GCAS has developed mathematics and software to obtain the distributions in real time, through an on-line technique that takes comparable time and memory as usual Bayesian inference. To achieve this, we express the probability distributions of the model parameters and evidences with their mean values, variances (σ) and covariances. We propagate these quantities in a process that is mathematically exact and similar to usual Bayesian inference. We then interpret the results as Beta distributions for visualization purposes. This translates into a significant improvement in the confidence in the results and in the decisions that can be made with them. Since we are computing probability distributions of probabilities, we call our technique Second Order Uncertainty (SOU), and First Order Uncertainty (FOU) the traditional inference.

Our SOU techniques provide a fundamental advantage over competing approaches. These latter tend to produce intervals that increase towards [0, 1] as inference proceeds along the network. Our technique does not suffer from this problem. This holds in for networks of any size, as a direct consequence of the mathematics adopted.

**Decision Making under SOU**

GCAS has also developed mathematics for Decision-Making under SOU, where also utility functions can be expressed as probability distributions. In Decision-Making under SOU, the expected utility of a Course of Action (COA) is a distribution. This results from SOU in the CPT parameters, evidences and utility functions.**Backtracking and Sensitivity Analysis**The SOU techniques introduced by GCAS can be used for Backtracking and Sensitivity Analysis. Suppose that in a variable of interest the probability intervals are too large. Backtracking determines the CPT entries and the evidences that are contributing the most to the result. This information can be used to improve the model and determine the evidence that needs to be refined. Extending this concept, Sensitivity Analysis exploits SOU inference and Backtracking to indicate how much a variable’s belief is sensitive to changes in a group of CPT parameters and evidences.
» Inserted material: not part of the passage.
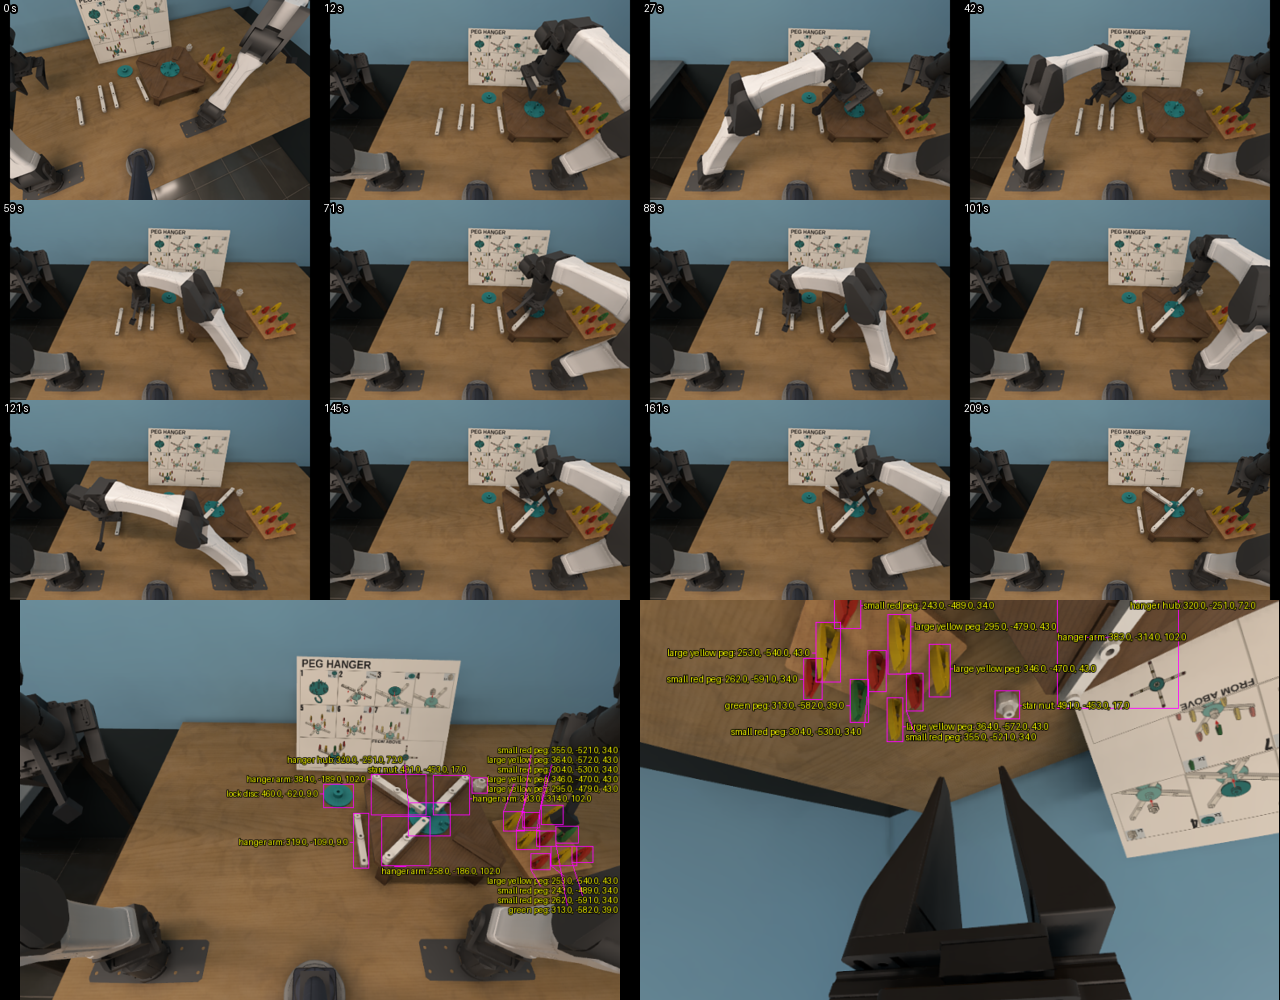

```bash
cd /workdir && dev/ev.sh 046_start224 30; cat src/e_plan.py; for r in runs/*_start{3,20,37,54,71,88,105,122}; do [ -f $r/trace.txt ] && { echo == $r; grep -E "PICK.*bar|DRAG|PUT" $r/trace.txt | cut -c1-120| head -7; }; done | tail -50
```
**SOU Modeling Tool**In addition to SOU techniques, GCAS has developed a tool to create models with SOU, perform inference and present the results. This modeling tool is based on Probabilistic Relational Models (PRMs), where a probabilistic model is expressed as a group of interacting Bayesian Networks (BNs). In PRMs one can represent a BN model using classes, relations between classes, instances of those classes and relations between instances.PRMs can be considered as the probabilistic modeling equivalent to object-oriented programming.

**SOU Application to Multi-Sensor / Multi-Agent Systems**

Besides target tracking, SOU and PRM are beneficial to multi-agent sensor systems, where data fusion is distributed across many agents. SOU can be used to estimate, at each agent, the level by which its determinations may be inconsistent with those of the entire sensor network. For example, full consistency may be represented by traditional FOU outcomes. When data are missing or perceived to be unreliable or corrupted, or when data updates have not occurred along a channel for some time, SOU can be used to represent potential deviations of the FOU outcome from the last one that was fully consistent.

When this deviation (or potential inconsistency) level passes a threshold, the agent can decide to ask its neighbors for data update. By exploiting backtracking and sensitivity analysis, the sensor can also decide which data channels may reduce the deviation the most. Therefore SOU can be used to optimize data communication vs. data fusion results quality.